Ju Mu'er ne dit rien, mais elle ne le lâcha pas non plus. Long Er attendit un moment, le cœur attendri. Au moment où il allait la prendre dans ses bras, Ju Mu'er le lâcha brusquement, recula de deux pas et lui sourit
: «
Prends soin de toi, Second Maître.
»
Long Er était abasourdi. Cette fille l'avait-elle encore dupé ? Se moquait-elle de lui avant de le congédier ?
En voyant le doux sourire de Ju Mu'er, Long Er eut envie de faire le contraire et de dire qu'il ne partait pas. Mais il savait que tous les commerçants présents l'attendaient, et il devait s'en aller.
Long Er sortit de la chambre de Ju Mu'er, rongé par le ressentiment. En marchant, il repensa à sa conversation et à ses actes envers Ju Mu'er, et à cette pensée, il ne put s'empêcher de sourire.
Long Er se dirigea vers le hall extérieur du magasin de vin et reprit aussitôt son air rusé et sérieux.

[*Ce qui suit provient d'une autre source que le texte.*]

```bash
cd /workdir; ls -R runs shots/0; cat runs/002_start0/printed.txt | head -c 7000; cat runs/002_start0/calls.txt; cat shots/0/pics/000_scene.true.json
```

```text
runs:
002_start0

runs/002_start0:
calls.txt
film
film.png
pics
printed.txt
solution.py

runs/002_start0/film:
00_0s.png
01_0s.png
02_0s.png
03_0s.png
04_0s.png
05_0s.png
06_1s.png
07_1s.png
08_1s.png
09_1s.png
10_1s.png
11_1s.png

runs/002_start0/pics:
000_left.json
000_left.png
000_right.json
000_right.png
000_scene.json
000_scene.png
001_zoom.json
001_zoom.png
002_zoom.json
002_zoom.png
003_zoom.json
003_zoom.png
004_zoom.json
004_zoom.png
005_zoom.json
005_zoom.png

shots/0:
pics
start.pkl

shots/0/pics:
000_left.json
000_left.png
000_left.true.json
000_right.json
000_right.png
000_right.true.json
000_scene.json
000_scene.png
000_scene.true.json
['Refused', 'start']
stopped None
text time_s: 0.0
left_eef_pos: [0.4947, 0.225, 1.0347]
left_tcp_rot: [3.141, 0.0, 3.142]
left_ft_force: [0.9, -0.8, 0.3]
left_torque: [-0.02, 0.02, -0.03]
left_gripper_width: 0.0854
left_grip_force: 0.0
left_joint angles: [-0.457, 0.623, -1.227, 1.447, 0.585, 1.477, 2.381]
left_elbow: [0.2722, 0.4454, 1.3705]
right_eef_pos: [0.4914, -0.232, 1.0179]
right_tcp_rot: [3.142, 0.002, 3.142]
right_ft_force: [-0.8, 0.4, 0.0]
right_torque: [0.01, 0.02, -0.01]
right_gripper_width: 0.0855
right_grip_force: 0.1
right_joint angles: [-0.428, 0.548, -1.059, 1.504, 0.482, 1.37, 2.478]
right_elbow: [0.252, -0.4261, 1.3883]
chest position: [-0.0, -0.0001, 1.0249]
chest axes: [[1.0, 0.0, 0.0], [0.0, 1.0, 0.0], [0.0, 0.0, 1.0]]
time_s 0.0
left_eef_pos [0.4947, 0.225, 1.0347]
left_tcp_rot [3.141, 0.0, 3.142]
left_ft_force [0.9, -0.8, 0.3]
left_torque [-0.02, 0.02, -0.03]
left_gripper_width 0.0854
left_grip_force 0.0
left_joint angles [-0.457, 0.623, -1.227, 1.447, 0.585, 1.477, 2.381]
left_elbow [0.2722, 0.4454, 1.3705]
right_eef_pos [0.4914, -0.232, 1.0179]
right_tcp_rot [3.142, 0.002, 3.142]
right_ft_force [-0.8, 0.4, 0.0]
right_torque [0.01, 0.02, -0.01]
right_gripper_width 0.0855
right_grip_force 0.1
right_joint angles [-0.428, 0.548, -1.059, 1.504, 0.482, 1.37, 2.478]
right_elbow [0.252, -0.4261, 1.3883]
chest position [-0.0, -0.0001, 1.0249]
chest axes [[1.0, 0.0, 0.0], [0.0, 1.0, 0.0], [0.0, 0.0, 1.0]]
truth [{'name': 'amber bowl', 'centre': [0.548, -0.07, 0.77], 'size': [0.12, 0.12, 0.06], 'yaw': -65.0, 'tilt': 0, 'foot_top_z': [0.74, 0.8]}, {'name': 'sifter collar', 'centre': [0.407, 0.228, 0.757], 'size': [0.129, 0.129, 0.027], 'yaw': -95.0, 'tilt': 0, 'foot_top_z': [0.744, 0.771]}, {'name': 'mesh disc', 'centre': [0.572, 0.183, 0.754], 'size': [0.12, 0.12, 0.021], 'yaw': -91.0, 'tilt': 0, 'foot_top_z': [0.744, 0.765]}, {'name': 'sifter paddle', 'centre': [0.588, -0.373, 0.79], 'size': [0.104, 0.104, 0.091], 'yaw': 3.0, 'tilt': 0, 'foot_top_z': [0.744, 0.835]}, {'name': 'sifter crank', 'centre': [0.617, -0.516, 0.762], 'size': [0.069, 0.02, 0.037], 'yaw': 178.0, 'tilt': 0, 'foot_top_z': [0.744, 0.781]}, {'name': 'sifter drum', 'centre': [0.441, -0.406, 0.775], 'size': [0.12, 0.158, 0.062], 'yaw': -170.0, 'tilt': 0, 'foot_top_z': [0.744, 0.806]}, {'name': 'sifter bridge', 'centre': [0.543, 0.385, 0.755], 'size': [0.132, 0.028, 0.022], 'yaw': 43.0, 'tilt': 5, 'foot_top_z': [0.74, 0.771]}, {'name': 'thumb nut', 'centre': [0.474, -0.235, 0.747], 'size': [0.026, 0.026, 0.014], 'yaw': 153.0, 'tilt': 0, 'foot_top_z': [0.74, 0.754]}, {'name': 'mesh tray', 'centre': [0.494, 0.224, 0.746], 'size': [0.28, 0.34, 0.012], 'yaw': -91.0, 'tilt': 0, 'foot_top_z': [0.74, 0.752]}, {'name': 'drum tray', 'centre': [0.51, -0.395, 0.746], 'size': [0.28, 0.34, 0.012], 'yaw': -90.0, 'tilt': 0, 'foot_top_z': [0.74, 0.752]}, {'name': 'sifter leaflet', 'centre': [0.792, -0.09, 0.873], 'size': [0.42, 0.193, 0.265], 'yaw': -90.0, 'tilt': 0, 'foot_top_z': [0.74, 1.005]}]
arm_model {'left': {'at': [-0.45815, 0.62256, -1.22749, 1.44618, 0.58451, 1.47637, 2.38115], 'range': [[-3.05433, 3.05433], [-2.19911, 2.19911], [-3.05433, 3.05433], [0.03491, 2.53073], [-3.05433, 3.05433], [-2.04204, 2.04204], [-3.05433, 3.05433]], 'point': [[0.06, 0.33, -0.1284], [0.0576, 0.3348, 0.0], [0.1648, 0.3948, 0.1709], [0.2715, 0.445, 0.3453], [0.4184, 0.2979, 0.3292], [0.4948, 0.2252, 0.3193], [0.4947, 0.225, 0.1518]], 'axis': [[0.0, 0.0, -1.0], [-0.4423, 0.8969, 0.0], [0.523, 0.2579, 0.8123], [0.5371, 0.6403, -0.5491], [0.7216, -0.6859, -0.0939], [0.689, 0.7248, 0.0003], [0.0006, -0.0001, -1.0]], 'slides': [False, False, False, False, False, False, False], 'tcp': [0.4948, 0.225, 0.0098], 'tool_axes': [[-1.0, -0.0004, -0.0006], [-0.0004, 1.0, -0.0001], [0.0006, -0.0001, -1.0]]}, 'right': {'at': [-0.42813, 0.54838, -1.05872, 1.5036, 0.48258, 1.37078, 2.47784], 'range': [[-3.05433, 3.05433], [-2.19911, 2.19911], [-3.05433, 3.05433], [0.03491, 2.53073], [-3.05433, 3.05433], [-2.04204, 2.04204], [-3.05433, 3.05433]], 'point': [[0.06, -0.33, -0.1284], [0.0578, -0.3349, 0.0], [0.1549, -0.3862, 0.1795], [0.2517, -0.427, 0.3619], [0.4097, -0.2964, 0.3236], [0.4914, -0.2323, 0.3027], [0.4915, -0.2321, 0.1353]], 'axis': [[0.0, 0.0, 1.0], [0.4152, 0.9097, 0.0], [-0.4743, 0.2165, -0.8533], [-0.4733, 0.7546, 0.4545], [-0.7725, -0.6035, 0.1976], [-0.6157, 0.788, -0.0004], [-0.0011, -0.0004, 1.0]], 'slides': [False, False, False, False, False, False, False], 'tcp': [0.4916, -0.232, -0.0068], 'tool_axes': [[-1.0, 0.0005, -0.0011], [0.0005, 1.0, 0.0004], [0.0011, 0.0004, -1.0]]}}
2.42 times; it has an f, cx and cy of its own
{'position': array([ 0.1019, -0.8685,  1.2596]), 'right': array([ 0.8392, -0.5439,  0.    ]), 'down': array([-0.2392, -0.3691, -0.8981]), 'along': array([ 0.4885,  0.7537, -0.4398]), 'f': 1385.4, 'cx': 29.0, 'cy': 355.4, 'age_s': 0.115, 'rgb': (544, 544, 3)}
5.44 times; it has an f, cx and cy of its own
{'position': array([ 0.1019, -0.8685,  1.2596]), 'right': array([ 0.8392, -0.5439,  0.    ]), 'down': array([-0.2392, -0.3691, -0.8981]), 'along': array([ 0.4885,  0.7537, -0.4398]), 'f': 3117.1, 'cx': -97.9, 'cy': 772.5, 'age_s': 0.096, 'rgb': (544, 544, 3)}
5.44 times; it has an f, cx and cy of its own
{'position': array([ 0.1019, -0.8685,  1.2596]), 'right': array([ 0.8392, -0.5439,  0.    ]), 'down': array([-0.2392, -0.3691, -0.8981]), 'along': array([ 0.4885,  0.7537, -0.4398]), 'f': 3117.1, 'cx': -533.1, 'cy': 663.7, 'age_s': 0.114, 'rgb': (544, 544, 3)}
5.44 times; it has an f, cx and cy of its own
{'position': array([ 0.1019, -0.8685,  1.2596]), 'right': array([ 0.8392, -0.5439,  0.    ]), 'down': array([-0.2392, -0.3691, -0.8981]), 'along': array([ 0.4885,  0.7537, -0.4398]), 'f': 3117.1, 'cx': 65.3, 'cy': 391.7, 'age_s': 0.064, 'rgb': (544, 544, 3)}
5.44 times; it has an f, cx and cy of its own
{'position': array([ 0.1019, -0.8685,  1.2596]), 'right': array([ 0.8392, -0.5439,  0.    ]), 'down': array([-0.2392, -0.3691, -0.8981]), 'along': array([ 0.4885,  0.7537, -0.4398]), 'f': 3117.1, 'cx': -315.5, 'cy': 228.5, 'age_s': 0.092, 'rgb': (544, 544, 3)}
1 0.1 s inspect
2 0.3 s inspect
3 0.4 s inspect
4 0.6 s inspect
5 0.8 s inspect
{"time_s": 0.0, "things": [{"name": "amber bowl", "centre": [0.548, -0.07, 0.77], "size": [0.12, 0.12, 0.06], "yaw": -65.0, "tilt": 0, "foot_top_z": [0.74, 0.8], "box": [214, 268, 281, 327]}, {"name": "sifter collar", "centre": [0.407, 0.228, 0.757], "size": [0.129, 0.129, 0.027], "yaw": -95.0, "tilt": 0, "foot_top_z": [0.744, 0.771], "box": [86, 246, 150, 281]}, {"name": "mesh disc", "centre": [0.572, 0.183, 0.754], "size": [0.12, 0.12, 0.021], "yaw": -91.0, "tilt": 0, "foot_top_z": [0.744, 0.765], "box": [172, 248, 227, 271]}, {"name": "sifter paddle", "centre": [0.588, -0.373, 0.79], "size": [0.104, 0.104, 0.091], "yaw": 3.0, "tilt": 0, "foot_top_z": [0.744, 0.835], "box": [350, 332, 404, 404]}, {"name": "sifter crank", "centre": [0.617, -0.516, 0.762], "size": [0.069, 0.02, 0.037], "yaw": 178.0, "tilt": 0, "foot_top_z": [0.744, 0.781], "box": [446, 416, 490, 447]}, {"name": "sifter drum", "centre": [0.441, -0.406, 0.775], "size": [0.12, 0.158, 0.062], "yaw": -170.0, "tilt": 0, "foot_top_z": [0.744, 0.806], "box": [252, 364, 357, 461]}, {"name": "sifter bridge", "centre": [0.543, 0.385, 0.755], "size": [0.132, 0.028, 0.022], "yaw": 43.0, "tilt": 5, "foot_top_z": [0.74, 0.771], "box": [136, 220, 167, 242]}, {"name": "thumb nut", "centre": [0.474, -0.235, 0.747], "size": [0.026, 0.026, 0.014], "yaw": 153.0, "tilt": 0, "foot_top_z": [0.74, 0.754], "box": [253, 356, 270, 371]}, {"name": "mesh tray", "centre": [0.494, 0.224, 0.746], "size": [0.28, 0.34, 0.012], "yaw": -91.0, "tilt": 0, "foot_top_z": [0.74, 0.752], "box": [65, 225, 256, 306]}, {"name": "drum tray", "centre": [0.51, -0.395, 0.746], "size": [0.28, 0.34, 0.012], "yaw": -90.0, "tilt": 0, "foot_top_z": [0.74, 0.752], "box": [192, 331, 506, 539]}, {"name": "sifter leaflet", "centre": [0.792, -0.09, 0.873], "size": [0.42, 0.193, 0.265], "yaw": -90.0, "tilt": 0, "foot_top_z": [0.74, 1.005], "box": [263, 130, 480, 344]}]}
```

Il laissa deux gardes surveiller la boutique de vin, précisant qu'ils seraient là pour intervenir en cas de problème. Il leur ordonna de revenir immédiatement signaler tout incident majeur, puis demanda au vieux Ju et à grand-mère Yu de discuter et de clarifier la situation au préalable afin d'éviter tout malentendu, et de lui faire rapport de tout ce qui avait été convenu. Les deux vieillards acquiescèrent.